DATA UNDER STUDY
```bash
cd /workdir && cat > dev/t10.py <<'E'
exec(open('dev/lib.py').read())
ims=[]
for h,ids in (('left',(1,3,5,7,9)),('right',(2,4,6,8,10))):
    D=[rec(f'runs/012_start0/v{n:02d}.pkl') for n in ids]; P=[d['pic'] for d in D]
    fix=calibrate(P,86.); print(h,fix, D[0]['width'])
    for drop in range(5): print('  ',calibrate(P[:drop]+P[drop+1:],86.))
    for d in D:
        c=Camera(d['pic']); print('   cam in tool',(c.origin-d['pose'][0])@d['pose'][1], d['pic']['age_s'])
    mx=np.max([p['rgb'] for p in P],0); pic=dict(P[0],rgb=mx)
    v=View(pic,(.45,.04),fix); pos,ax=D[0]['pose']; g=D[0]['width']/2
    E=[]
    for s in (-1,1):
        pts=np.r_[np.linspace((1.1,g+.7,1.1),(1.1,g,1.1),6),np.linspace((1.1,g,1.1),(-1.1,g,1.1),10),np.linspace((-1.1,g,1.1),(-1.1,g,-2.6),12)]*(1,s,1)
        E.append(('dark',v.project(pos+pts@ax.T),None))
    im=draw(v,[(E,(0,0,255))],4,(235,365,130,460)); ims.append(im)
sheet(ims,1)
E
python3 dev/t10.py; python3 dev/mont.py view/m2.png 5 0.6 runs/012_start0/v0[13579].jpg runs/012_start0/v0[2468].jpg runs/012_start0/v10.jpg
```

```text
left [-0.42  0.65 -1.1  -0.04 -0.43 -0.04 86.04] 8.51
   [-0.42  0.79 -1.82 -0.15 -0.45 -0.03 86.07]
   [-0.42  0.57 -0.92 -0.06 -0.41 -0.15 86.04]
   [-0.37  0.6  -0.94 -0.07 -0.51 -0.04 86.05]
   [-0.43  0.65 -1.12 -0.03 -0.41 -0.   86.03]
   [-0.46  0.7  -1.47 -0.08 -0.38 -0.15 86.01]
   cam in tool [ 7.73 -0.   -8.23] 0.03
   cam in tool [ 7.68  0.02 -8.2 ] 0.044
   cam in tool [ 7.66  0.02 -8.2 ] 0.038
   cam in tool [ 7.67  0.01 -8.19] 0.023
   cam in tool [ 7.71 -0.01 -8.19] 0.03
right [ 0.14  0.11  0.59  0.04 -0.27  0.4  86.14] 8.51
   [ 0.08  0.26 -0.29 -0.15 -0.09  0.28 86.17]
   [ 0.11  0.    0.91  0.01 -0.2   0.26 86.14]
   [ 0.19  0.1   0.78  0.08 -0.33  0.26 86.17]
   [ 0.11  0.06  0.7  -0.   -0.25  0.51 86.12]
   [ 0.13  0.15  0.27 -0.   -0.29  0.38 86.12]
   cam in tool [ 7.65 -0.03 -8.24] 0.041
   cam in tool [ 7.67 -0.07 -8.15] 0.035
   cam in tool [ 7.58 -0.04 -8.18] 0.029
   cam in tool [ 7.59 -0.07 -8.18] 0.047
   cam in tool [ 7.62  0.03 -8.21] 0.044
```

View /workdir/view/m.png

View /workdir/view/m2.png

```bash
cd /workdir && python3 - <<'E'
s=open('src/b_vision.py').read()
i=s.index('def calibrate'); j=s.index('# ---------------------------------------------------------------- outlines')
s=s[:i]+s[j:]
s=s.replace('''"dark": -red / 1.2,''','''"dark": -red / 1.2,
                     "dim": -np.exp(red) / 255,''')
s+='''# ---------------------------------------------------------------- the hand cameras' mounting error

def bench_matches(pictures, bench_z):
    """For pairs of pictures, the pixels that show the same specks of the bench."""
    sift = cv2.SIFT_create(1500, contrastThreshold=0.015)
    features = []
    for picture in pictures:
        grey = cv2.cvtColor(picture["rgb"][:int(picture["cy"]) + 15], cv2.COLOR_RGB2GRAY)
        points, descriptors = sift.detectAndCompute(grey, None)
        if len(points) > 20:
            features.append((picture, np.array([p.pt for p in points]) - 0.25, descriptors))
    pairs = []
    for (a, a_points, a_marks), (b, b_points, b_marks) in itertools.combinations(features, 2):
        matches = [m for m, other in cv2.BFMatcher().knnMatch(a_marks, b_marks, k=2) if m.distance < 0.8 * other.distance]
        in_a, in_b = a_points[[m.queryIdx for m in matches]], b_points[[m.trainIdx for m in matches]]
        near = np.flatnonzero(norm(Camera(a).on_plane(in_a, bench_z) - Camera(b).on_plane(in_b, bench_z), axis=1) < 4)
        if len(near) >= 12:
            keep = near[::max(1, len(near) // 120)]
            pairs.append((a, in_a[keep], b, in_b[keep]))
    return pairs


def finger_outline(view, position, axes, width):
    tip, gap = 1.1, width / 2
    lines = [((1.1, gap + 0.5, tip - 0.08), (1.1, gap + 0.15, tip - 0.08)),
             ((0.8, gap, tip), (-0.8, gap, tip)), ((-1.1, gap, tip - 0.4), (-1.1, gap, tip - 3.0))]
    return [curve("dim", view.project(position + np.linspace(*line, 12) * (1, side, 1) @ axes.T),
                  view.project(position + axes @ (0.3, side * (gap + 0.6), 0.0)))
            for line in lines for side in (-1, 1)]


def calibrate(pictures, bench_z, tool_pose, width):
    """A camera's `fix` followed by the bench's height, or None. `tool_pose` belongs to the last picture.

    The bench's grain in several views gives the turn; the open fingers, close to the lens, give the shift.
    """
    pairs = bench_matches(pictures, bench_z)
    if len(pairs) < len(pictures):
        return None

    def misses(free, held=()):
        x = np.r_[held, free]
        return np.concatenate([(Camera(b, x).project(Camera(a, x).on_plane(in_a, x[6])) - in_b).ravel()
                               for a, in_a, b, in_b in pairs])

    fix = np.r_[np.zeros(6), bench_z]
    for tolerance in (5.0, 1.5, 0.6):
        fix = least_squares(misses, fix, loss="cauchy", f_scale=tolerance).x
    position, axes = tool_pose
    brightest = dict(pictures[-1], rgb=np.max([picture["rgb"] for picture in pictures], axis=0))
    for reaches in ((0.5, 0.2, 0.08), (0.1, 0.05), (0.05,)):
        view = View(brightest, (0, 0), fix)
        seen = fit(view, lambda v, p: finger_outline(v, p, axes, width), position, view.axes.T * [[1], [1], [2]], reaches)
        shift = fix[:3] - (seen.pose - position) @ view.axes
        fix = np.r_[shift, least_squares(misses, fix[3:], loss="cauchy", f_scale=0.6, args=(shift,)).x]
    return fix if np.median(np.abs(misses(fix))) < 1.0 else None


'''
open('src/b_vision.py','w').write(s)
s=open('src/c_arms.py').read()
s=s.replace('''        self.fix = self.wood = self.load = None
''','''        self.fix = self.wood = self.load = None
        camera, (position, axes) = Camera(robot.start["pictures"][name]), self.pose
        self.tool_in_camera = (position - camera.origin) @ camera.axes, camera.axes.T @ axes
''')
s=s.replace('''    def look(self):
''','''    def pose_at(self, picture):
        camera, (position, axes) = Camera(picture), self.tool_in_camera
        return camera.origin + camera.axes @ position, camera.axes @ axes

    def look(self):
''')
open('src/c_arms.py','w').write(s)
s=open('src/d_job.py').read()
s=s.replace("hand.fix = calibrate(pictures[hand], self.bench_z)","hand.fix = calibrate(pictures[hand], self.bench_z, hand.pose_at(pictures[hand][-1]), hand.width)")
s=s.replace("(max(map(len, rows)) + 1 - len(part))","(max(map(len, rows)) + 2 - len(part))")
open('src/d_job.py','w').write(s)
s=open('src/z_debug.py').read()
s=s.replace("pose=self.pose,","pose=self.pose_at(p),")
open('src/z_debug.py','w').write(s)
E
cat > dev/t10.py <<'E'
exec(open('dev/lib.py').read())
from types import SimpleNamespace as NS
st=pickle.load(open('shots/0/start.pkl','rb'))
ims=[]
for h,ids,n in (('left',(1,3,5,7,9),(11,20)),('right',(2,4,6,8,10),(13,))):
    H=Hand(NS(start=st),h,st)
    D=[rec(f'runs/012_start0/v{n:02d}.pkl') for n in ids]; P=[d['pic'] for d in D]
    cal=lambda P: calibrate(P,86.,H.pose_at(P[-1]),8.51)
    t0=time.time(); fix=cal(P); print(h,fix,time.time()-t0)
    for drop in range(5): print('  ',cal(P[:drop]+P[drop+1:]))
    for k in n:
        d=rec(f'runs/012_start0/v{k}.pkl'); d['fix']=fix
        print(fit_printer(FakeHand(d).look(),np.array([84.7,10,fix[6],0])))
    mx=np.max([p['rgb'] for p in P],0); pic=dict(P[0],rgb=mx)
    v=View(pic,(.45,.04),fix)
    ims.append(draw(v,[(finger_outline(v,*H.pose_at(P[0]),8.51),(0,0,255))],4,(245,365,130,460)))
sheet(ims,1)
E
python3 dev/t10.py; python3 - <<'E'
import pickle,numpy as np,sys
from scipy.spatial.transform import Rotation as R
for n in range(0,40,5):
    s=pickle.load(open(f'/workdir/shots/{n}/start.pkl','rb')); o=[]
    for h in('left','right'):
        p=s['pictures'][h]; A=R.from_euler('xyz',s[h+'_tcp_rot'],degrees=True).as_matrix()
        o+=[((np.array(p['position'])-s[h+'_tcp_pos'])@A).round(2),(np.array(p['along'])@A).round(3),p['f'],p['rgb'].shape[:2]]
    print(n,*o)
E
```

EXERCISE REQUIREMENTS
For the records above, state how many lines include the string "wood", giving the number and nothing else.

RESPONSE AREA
2